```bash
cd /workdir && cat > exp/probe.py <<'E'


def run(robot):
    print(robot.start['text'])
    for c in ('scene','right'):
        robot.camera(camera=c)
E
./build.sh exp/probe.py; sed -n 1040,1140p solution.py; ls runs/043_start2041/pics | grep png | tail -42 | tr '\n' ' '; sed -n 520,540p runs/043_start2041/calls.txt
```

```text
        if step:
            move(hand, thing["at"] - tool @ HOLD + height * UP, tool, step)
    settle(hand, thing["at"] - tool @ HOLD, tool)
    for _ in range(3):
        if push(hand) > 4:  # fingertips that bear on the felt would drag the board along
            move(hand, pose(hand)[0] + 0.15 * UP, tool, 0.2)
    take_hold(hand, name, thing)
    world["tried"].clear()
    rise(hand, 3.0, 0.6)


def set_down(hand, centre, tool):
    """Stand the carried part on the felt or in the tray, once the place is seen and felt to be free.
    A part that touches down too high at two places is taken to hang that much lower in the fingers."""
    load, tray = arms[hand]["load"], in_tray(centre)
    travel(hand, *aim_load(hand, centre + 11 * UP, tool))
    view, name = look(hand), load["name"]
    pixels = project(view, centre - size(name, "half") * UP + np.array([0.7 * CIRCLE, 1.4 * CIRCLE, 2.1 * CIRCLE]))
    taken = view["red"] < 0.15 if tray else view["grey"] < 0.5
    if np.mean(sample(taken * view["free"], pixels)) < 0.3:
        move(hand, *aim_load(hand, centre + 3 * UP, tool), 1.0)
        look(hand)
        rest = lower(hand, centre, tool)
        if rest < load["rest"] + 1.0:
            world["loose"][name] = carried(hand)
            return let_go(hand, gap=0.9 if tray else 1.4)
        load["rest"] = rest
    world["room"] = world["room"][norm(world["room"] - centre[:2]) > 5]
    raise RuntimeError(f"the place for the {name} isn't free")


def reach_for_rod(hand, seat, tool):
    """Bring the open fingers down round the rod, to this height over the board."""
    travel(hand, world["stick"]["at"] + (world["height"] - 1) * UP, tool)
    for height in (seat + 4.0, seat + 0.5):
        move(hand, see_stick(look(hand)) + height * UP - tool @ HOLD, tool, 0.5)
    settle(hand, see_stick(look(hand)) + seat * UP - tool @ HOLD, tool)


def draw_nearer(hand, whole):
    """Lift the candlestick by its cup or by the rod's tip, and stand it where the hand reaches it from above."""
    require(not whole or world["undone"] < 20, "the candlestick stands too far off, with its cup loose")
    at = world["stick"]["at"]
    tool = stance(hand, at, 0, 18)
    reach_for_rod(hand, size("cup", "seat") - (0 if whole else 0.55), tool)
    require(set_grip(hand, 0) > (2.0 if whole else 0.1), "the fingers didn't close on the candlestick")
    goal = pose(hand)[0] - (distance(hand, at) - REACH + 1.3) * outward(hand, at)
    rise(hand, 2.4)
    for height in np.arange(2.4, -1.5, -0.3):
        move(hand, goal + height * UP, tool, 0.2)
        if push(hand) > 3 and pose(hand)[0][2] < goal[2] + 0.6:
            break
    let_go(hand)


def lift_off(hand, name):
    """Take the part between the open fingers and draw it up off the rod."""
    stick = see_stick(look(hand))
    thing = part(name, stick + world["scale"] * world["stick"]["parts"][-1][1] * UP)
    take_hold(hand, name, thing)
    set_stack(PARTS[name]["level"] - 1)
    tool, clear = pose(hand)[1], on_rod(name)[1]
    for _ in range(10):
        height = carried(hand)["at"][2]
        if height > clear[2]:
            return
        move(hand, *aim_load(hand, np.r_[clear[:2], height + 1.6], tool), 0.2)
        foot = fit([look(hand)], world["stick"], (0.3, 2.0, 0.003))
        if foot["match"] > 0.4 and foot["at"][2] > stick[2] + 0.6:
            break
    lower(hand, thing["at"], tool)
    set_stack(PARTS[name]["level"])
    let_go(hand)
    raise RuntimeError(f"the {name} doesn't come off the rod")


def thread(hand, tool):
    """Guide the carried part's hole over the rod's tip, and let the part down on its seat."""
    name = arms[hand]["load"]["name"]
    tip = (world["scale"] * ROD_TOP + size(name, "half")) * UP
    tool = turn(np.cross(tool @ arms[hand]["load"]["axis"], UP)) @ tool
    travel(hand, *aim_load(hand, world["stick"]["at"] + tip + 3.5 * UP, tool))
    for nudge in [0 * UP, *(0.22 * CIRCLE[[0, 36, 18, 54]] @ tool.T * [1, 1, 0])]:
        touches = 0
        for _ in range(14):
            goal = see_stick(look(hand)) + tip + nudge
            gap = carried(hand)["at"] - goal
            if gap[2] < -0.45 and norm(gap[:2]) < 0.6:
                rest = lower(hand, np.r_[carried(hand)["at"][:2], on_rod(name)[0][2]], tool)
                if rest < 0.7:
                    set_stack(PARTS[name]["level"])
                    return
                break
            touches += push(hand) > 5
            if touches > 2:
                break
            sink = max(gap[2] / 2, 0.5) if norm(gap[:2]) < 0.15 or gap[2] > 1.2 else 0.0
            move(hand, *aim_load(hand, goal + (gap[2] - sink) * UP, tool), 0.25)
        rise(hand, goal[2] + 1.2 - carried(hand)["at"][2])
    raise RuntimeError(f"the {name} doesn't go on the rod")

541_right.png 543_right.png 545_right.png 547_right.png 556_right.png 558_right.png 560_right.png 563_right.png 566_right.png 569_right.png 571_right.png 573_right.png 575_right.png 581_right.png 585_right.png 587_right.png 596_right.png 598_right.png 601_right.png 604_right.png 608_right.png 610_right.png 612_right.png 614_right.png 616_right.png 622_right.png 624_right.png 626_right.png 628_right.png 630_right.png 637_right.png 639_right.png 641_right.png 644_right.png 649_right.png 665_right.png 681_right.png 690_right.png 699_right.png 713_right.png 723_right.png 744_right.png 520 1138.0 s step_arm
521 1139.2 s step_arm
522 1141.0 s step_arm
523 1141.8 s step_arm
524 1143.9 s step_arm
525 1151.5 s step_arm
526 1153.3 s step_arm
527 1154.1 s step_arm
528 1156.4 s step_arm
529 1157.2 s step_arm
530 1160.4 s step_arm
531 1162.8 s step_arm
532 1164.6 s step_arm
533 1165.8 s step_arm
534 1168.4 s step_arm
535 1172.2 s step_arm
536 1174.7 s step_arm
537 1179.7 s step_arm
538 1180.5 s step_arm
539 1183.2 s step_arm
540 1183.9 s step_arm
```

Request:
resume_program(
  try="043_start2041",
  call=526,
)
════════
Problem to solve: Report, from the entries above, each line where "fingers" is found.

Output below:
    A part that touches down too high at two places is taken to hang that much lower in the fingers."""
    """Bring the open fingers down round the rod, to this height over the board."""
    require(set_grip(hand, 0) > (2.0 if whole else 0.1), "the fingers didn't close on the candlestick")
    """Take the part between the open fingers and draw it up off the rod."""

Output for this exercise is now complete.